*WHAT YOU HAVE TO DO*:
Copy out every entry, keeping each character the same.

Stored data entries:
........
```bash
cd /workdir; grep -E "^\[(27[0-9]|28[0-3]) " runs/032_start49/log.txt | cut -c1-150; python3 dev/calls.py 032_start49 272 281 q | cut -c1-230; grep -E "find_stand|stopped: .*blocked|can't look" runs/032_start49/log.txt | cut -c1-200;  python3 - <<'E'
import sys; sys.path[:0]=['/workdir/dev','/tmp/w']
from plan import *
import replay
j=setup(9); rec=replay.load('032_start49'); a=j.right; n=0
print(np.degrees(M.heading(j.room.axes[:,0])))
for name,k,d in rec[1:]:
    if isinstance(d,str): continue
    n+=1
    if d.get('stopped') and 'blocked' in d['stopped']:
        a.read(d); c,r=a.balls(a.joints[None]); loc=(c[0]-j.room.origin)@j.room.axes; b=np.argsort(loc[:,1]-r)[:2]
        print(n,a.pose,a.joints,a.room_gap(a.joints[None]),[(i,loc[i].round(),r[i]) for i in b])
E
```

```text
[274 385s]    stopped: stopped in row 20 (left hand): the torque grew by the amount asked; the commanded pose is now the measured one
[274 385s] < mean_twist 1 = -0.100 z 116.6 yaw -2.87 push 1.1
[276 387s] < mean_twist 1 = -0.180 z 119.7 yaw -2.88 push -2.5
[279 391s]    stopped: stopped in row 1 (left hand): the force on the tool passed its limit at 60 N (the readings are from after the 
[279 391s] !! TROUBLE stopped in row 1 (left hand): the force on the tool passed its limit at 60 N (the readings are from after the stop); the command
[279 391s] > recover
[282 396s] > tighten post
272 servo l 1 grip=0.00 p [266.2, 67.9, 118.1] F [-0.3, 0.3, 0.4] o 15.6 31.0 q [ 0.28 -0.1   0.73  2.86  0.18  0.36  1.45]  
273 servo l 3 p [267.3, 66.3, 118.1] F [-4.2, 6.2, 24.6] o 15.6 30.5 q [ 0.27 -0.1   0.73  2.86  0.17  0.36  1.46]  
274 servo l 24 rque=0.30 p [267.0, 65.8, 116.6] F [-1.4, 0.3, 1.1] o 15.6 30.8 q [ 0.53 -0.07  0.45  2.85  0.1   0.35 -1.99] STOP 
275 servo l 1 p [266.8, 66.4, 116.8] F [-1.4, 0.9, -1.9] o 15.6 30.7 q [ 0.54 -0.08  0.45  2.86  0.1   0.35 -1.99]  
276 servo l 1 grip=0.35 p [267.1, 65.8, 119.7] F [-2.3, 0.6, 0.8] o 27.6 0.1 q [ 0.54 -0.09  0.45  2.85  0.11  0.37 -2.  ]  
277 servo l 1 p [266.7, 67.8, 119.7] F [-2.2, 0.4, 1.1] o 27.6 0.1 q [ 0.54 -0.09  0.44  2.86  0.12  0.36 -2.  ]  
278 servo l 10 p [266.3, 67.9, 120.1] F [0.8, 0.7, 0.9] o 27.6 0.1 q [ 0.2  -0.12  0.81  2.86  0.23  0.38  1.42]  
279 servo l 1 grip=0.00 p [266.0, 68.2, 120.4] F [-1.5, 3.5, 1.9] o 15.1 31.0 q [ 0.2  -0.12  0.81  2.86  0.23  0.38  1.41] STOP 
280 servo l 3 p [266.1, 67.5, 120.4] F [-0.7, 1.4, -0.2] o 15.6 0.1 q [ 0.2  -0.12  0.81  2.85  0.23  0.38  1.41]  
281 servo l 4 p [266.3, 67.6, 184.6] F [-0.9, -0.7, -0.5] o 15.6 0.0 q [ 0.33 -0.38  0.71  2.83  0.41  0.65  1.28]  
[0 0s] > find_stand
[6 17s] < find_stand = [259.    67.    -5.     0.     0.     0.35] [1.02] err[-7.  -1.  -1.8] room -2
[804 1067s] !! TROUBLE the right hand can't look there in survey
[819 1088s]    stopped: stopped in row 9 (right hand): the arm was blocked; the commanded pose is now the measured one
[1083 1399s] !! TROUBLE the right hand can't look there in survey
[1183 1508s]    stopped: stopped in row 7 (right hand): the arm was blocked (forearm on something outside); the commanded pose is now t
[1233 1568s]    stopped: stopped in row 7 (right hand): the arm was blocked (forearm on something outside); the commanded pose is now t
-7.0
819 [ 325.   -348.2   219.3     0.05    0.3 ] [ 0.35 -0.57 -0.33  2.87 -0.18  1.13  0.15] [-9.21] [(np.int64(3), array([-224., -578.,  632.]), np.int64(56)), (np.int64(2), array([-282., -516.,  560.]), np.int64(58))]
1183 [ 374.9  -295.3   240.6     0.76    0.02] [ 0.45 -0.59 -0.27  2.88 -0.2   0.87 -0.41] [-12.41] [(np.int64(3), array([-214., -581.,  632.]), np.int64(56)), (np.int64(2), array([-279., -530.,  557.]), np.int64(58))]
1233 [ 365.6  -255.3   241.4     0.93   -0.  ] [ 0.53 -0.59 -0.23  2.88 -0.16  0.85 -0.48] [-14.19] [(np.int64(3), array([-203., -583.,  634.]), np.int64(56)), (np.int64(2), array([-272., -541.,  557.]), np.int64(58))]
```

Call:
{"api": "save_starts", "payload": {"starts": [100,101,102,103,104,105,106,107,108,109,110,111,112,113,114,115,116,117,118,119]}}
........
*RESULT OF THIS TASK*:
```bash
cd /workdir; grep -E "^\[(27[0-9]|28[0-3]) " runs/032_start49/log.txt | cut -c1-150; python3 dev/calls.py 032_start49 272 281 q | cut -c1-230; grep -E "find_stand|stopped: .*blocked|can't look" runs/032_start49/log.txt | cut -c1-200;  python3 - <<'E'
import sys; sys.path[:0]=['/workdir/dev','/tmp/w']
from plan import *
import replay
j=setup(9); rec=replay.load('032_start49'); a=j.right; n=0
print(np.degrees(M.heading(j.room.axes[:,0])))
for name,k,d in rec[1:]:
    if isinstance(d,str): continue
    n+=1
    if d.get('stopped') and 'blocked' in d['stopped']:
        a.read(d); c,r=a.balls(a.joints[None]); loc=(c[0]-j.room.origin)@j.room.axes; b=np.argsort(loc[:,1]-r)[:2]
        print(n,a.pose,a.joints,a.room_gap(a.joints[None]),[(i,loc[i].round(),r[i]) for i in b])
E
```

```text
[274 385s]    stopped: stopped in row 20 (left hand): the torque grew by the amount asked; the commanded pose is now the measured one
[274 385s] < mean_twist 1 = -0.100 z 116.6 yaw -2.87 push 1.1
[276 387s] < mean_twist 1 = -0.180 z 119.7 yaw -2.88 push -2.5
[279 391s]    stopped: stopped in row 1 (left hand): the force on the tool passed its limit at 60 N (the readings are from after the 
[279 391s] !! TROUBLE stopped in row 1 (left hand): the force on the tool passed its limit at 60 N (the readings are from after the stop); the command
[279 391s] > recover
[282 396s] > tighten post
272 servo l 1 grip=0.00 p [266.2, 67.9, 118.1] F [-0.3, 0.3, 0.4] o 15.6 31.0 q [ 0.28 -0.1   0.73  2.86  0.18  0.36  1.45]  
273 servo l 3 p [267.3, 66.3, 118.1] F [-4.2, 6.2, 24.6] o 15.6 30.5 q [ 0.27 -0.1   0.73  2.86  0.17  0.36  1.46]  
274 servo l 24 rque=0.30 p [267.0, 65.8, 116.6] F [-1.4, 0.3, 1.1] o 15.6 30.8 q [ 0.53 -0.07  0.45  2.85  0.1   0.35 -1.99] STOP 
275 servo l 1 p [266.8, 66.4, 116.8] F [-1.4, 0.9, -1.9] o 15.6 30.7 q [ 0.54 -0.08  0.45  2.86  0.1   0.35 -1.99]  
276 servo l 1 grip=0.35 p [267.1, 65.8, 119.7] F [-2.3, 0.6, 0.8] o 27.6 0.1 q [ 0.54 -0.09  0.45  2.85  0.11  0.37 -2.  ]  
277 servo l 1 p [266.7, 67.8, 119.7] F [-2.2, 0.4, 1.1] o 27.6 0.1 q [ 0.54 -0.09  0.44  2.86  0.12  0.36 -2.  ]  
278 servo l 10 p [266.3, 67.9, 120.1] F [0.8, 0.7, 0.9] o 27.6 0.1 q [ 0.2  -0.12  0.81  2.86  0.23  0.38  1.42]  
279 servo l 1 grip=0.00 p [266.0, 68.2, 120.4] F [-1.5, 3.5, 1.9] o 15.1 31.0 q [ 0.2  -0.12  0.81  2.86  0.23  0.38  1.41] STOP 
280 servo l 3 p [266.1, 67.5, 120.4] F [-0.7, 1.4, -0.2] o 15.6 0.1 q [ 0.2  -0.12  0.81  2.85  0.23  0.38  1.41]  
281 servo l 4 p [266.3, 67.6, 184.6] F [-0.9, -0.7, -0.5] o 15.6 0.0 q [ 0.33 -0.38  0.71  2.83  0.41  0.65  1.28]  
[0 0s] > find_stand
[6 17s] < find_stand = [259.    67.    -5.     0.     0.     0.35] [1.02] err[-7.  -1.  -1.8] room -2
[804 1067s] !! TROUBLE the right hand can't look there in survey
[819 1088s]    stopped: stopped in row 9 (right hand): the arm was blocked; the commanded pose is now the measured one
[1083 1399s] !! TROUBLE the right hand can't look there in survey
[1183 1508s]    stopped: stopped in row 7 (right hand): the arm was blocked (forearm on something outside); the commanded pose is now t
[1233 1568s]    stopped: stopped in row 7 (right hand): the arm was blocked (forearm on something outside); the commanded pose is now t
-7.0
819 [ 325.   -348.2   219.3     0.05    0.3 ] [ 0.35 -0.57 -0.33  2.87 -0.18  1.13  0.15] [-9.21] [(np.int64(3), array([-224., -578.,  632.]), np.int64(56)), (np.int64(2), array([-282., -516.,  560.]), np.int64(58))]
1183 [ 374.9  -295.3   240.6     0.76    0.02] [ 0.45 -0.59 -0.27  2.88 -0.2   0.87 -0.41] [-12.41] [(np.int64(3), array([-214., -581.,  632.]), np.int64(56)), (np.int64(2), array([-279., -530.,  557.]), np.int64(58))]
1233 [ 365.6  -255.3   241.4     0.93   -0.  ] [ 0.53 -0.59 -0.23  2.88 -0.16  0.85 -0.48] [-14.19] [(np.int64(3), array([-203., -583.,  634.]), np.int64(56)), (np.int64(2), array([-272., -541.,  557.]), np.int64(58))]
```

Call:
{"api": "save_starts", "payload": {"starts": [100,101,102,103,104,105,106,107,108,109,110,111,112,113,114,115,116,117,118,119]}}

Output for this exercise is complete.